No Brasil, todas as constituições versaram sobre direitos fundamentais. As Constituições brasileiras sempre trouxeram uma declaração de direitos fundamentais. Desde a Constituição do Império, de 1824, diversos direitos fundamentais foram trazidos, dentre eles a ideia de igualdade, legalidade, livre manifestação de pensamento, proibição de censura prévia, reserva legal e anterioridade, juiz natural, direito de petição, dentre outros.
A Constituição de 1891, posteriormente, também trazia em seu corpo uma declaração de direitos, que assegurava aos brasileiros e estrangeiros residentes no país a inviolabilidade dos direitos referentes à liberdade, segurança e propriedade. Referido documento resguardava, basicamente, os direitos e garantias individuais.
A Constituição de 1934, promulgada, foi sucedida pela de 1937, outorgada por Getúlio Vargas, instituindo um regime totalmente ditatorial em nítido desrespeito aos direitos e garantias fundamentais.
A Constituição de 1946, num movimento de superação de retrocessos operados pela Constituição “Polaca”, voltou a contar com uma declaração de direitos, estabelecendo normas sobre a nacionalidade e a cidadania, bem como sobre direitos e garantias individuais do cidadão.
Por fim, a Constituição Federal de 1988 reforça a necessidade de garantia e solidificação dos direitos fundamentais ao ser a primeira a trazer o título relacionado às garantias dos indivíduos antes do capítulo que trata da organização do Estado. Trata-se de sutil – porém simbólica – mudança, que indica a preocupação do constituinte de 88 com os problemas vividos na década anterior, especialmente pela constante violação de direitos humanos ocorridas no período de exceção.

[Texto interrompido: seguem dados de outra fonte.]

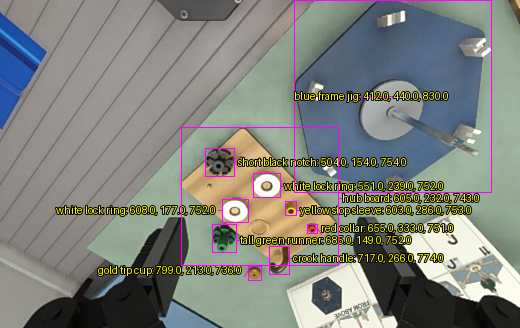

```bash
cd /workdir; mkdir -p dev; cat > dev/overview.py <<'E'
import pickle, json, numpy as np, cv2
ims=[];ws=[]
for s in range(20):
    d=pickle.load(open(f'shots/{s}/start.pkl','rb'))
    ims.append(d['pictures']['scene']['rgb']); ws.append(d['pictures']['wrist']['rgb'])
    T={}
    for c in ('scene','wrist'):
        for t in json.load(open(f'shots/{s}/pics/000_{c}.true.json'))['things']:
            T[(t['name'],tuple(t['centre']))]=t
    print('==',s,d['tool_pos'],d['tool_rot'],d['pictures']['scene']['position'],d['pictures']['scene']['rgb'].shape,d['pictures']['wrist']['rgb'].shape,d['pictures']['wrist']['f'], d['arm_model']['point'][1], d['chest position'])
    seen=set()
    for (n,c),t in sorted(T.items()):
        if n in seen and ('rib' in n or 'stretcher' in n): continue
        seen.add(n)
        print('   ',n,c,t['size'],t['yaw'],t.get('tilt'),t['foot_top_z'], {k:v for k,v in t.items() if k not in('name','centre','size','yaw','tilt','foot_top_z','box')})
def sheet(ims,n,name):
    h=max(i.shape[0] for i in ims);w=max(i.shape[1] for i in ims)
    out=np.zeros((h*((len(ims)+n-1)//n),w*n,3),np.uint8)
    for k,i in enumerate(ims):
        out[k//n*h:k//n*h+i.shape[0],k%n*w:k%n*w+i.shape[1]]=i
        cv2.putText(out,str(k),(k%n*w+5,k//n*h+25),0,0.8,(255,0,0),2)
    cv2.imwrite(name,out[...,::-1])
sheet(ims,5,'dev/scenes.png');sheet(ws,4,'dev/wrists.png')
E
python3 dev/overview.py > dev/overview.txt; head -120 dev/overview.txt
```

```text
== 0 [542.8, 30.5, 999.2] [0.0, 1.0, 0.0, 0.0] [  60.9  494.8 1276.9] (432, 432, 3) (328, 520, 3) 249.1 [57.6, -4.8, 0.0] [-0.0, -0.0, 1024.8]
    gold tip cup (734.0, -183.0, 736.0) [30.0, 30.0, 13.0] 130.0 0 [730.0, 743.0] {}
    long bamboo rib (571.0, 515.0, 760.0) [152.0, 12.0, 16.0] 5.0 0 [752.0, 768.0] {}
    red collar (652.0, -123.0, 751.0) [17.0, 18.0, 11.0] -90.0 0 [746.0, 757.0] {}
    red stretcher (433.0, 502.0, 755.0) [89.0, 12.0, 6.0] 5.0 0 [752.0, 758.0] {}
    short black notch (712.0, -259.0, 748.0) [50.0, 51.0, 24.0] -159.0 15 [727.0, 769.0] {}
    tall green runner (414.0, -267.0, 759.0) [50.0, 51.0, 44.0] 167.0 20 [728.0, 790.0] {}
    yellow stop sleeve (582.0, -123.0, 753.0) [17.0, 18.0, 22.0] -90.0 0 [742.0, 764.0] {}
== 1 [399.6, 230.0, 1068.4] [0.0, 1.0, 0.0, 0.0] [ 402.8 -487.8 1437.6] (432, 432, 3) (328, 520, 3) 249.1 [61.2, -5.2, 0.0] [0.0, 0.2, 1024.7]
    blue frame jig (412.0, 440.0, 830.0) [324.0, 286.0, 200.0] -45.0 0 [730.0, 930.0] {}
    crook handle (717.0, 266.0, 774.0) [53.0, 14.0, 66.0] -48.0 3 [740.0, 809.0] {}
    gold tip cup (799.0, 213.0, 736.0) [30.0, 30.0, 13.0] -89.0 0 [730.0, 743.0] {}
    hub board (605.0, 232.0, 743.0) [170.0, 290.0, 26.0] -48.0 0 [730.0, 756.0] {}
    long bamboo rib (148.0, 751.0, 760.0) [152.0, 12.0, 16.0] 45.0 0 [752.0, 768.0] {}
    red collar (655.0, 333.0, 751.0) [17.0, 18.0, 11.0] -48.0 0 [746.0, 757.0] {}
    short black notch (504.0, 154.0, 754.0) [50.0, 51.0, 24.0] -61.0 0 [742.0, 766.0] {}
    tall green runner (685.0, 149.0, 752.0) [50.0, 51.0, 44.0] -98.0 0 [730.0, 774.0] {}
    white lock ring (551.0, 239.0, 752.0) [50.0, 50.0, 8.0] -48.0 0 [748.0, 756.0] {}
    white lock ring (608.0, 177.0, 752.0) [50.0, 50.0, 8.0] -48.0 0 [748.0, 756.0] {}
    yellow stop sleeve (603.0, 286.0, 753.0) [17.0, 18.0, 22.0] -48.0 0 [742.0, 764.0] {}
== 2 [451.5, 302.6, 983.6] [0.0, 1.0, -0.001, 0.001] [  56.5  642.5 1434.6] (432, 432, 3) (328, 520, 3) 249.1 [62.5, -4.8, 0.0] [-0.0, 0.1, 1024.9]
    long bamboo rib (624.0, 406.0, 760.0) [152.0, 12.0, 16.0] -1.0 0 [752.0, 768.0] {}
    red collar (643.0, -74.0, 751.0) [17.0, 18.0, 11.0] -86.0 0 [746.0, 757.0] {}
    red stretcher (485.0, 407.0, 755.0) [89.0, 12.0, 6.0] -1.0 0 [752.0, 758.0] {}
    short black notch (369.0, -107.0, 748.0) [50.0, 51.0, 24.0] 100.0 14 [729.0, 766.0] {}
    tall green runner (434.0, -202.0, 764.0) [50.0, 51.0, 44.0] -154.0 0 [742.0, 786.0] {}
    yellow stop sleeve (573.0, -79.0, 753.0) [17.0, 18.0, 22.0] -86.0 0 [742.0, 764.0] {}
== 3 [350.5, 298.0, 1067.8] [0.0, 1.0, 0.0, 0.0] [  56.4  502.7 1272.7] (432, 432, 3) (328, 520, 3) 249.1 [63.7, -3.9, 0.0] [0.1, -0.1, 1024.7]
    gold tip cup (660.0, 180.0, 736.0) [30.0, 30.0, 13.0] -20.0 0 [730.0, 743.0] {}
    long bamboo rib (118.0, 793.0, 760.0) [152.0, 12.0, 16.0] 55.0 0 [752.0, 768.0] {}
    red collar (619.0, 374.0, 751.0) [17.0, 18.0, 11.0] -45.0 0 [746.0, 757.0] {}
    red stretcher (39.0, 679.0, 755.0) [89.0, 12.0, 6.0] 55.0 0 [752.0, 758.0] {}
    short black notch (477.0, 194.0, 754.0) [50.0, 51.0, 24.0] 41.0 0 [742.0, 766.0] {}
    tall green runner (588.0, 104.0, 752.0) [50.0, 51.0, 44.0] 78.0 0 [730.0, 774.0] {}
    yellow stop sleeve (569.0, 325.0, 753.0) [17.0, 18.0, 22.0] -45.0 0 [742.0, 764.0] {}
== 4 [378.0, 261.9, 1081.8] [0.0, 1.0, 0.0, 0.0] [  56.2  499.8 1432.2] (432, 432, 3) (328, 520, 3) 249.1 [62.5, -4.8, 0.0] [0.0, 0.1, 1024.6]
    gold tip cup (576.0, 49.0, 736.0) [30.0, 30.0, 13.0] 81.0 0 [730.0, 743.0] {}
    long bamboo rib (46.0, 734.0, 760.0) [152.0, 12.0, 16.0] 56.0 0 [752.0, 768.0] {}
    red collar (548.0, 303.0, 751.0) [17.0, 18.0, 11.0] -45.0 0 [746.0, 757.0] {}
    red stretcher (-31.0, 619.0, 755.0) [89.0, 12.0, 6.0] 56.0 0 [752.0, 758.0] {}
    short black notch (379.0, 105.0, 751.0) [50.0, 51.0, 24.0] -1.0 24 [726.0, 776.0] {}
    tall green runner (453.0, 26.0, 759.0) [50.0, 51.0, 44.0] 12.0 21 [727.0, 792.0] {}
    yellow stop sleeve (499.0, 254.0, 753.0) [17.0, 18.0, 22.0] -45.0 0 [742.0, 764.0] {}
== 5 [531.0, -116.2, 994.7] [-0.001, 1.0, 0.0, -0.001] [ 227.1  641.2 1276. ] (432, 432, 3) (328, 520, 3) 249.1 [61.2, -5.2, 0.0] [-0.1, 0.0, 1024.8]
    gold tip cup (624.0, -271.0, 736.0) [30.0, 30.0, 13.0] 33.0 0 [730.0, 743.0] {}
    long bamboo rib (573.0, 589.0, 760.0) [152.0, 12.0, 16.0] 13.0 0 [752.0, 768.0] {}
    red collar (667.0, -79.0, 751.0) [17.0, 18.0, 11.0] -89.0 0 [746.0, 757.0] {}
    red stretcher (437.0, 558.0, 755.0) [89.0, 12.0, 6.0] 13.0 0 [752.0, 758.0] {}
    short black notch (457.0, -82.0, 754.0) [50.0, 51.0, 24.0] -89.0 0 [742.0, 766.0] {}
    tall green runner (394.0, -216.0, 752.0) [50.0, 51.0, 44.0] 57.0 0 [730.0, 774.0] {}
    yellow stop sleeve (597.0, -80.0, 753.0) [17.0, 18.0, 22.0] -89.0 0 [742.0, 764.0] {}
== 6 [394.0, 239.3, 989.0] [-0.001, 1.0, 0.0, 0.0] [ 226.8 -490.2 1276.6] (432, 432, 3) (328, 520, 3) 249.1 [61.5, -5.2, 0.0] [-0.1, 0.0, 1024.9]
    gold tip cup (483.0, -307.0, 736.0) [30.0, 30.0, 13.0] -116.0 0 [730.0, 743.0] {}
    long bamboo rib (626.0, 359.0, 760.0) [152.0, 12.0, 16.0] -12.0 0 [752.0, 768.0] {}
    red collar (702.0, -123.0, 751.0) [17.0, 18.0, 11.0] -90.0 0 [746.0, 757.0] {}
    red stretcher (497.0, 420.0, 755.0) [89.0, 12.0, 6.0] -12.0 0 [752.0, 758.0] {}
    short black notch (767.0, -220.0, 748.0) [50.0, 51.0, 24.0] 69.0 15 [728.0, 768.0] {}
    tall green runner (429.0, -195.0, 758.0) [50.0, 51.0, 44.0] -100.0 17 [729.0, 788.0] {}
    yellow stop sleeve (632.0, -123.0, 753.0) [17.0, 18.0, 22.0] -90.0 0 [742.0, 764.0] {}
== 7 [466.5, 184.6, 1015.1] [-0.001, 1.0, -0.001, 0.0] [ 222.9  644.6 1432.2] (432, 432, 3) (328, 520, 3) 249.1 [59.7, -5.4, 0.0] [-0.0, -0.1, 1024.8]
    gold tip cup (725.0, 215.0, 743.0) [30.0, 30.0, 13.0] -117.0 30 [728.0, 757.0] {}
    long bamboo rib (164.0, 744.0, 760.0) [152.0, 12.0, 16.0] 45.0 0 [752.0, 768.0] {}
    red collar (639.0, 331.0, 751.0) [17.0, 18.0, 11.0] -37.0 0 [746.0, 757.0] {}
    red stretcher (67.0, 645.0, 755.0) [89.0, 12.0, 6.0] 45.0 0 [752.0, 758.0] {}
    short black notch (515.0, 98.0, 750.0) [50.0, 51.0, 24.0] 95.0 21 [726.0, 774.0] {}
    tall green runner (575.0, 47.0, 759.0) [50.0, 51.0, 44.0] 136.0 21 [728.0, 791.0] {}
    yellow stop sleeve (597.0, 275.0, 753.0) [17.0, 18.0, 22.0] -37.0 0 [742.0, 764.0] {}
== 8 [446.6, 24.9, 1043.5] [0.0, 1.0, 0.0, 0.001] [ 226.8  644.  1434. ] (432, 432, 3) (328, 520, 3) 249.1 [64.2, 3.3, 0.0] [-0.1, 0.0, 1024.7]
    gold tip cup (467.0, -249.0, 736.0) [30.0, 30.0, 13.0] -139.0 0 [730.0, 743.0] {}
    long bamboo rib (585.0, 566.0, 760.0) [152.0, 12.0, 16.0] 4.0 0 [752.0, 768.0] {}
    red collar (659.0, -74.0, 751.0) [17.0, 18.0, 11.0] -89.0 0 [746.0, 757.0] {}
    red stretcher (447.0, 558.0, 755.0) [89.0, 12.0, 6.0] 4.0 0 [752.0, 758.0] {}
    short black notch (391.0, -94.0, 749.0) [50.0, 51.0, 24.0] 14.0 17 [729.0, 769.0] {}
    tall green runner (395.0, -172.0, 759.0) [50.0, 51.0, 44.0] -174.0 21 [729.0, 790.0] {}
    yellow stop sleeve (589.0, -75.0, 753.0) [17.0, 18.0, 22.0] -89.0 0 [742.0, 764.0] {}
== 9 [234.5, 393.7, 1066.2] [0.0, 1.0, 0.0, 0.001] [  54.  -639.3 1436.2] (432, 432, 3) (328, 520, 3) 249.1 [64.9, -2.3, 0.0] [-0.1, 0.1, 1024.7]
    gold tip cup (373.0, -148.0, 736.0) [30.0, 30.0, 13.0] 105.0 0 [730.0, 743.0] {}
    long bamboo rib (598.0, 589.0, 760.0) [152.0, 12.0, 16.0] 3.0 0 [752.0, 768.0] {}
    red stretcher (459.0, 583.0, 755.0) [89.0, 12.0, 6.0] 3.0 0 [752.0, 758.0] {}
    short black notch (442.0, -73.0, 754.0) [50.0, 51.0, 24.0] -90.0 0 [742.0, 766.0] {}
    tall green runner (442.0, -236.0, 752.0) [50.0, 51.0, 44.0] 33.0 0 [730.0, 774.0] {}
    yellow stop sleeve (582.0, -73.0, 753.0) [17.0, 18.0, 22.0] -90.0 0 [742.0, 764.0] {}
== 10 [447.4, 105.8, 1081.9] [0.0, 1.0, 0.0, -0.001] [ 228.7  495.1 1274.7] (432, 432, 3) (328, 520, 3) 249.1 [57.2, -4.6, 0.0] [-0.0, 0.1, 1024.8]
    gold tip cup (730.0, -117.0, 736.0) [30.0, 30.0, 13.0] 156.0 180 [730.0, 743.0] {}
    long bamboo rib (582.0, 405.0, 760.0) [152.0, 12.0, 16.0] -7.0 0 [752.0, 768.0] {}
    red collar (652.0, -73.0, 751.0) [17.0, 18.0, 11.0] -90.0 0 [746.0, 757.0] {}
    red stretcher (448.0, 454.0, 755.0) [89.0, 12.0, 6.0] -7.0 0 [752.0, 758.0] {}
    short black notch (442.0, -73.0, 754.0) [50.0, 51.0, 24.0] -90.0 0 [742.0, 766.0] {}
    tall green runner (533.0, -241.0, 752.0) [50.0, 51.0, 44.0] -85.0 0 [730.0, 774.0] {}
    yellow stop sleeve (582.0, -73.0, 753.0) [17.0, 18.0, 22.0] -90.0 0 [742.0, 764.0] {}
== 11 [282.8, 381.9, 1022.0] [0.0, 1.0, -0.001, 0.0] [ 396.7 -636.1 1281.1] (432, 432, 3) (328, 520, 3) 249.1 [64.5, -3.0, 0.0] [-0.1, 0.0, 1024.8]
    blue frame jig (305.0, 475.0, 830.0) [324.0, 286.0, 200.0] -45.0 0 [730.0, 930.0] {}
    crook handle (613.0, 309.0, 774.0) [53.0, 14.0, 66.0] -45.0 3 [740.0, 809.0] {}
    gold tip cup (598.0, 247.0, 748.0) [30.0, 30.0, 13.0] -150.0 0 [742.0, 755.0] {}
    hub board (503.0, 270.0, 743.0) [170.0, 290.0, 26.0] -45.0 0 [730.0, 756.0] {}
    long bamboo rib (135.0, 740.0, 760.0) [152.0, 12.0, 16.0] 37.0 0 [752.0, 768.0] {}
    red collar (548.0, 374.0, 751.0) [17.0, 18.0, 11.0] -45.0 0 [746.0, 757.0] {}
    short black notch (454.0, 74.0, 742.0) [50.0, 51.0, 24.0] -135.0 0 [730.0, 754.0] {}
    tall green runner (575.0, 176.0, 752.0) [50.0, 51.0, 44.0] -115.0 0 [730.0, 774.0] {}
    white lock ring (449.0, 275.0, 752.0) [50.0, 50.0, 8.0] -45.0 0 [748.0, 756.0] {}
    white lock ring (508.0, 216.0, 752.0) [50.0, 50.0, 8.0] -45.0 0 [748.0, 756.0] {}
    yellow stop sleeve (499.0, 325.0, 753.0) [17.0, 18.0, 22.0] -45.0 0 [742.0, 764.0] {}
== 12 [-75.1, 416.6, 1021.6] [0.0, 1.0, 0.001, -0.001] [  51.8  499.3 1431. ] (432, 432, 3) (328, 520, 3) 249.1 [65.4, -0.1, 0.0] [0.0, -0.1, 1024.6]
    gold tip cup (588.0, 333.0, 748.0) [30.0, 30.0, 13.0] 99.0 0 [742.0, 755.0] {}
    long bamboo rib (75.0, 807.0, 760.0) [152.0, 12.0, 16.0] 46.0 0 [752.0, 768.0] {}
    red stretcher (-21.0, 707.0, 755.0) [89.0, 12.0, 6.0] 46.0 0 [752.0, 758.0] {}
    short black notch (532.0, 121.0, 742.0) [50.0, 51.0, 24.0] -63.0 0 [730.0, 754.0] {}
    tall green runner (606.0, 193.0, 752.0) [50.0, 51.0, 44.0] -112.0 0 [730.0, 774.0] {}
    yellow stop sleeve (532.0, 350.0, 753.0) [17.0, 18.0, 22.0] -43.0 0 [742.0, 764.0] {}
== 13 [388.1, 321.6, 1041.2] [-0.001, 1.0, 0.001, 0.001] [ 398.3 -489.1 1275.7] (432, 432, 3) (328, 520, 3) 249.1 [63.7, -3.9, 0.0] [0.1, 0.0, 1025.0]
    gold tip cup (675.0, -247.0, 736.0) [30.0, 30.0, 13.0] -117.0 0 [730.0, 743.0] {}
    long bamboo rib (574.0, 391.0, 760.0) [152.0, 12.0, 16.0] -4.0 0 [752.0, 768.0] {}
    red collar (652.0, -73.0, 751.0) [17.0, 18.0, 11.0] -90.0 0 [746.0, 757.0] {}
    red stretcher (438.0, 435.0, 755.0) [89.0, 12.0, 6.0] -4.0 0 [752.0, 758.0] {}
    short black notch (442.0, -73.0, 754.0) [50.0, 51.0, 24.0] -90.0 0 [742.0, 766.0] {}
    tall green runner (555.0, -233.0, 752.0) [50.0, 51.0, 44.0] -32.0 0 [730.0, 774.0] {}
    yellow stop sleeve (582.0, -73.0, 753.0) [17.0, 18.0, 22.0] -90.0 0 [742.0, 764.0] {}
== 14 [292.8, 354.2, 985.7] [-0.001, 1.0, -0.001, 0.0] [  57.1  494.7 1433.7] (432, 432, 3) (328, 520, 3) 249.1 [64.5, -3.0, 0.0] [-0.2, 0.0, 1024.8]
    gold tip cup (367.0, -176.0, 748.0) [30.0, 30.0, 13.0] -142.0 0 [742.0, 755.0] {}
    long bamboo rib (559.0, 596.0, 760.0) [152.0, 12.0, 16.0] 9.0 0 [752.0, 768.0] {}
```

II – A UNIÃO HOMOAFETIVA – BREVE HISTÓRICO
Na Grécia antiga, era privilégio dos bem nascidos o livre exercício da sexualidade, de modo que fazia parte da vida cotidiana dos deuses, heróis e reis o homossexualismo. Famosos casais de pessoas do mesmo sexo foram retratados pela mitologia grega, tal como Zeus e Gamimede, Aquiles e Patroclo. A heterossexualidade, na sociedade grega, era considerada uma necessidade reservada à procriação da raça humana, onde homem e mulher se juntavam para multiplicar a espécie. Já a homossexualidade era tida como uma necessidade natural, digna de ambientes cultos, legítima manifestação da libido. As representações teatrais dão claros sinais das tendências homossexuais da civilização grega, onde os papéis femininos eram sempre representados por homens travestidos.
As severas leis gregas condenavam a pederastia, tolerando-a somente para os gregos adultos que tutelavam meninos para fins educacionais e para sua inserção no convívio social. O mito de Orfeu representava a pederastia, pois, após a morte de Eurídice, se apaixonou por pessoas do mesmo sexo.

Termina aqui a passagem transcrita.